Without further ado he spun on his heel and barked at his younger son, “If your brother can’t do his duty in bed, then you’ll do it. You can act like a man for once in your life.”
Peter Dewland was caught unawares by his father’s sudden attack. He had risen to adjust his neckcloth in the drawing-room mirror, thereby avoiding his brother’s eyes. Really, what does a man say to that sort of confession? But like his father, Peter recovered quickly from unpredictable assaults.
He walked around the end of the divan and sat down. “I gather you are suggesting that I marry Jerningham’s daughter?”
“Of course I am!” the viscount snapped. “Someone has to marry her, and your brother has just declared himself ineligible.”
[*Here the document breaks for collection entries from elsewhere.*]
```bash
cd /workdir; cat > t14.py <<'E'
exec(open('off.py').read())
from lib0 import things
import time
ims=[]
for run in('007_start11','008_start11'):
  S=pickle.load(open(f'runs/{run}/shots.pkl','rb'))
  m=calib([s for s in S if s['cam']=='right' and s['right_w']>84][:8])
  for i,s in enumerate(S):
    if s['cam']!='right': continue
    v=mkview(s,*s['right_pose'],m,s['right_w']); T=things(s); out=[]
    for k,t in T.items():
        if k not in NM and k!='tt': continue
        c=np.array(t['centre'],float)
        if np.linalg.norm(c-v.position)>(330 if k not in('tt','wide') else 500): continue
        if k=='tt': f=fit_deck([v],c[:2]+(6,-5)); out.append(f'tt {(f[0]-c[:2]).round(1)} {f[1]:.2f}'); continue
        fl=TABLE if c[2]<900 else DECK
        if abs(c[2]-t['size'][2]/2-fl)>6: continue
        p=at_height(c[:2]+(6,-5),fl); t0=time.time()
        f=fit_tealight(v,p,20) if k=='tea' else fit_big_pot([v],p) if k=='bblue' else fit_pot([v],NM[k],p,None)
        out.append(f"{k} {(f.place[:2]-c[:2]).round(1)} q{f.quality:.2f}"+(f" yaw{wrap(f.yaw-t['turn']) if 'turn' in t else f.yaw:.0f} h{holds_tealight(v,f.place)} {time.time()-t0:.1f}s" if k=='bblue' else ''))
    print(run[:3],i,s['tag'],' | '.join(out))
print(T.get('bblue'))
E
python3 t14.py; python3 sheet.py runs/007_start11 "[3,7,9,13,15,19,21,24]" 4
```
“I beg to differ,” Peter remarked with a look of cool distaste. “I have no plans to marry at your whim.”
“What in the bloody hell do you mean? Of course you’ll marry the girl if I instruct you to do so!”
“I do not plan to marry, Father. Not at your instigation nor at anyone else’s.”
“Rubbish! Every man marries.”
Peter sighed. “Not true.”
“You’ve squired about every beautiful gal that came on the market in the last six years. If you had formed a true attachment, I would not stand in your way. But since you haven’t made a move to attach yourself, you will marry Jerningham’s girl.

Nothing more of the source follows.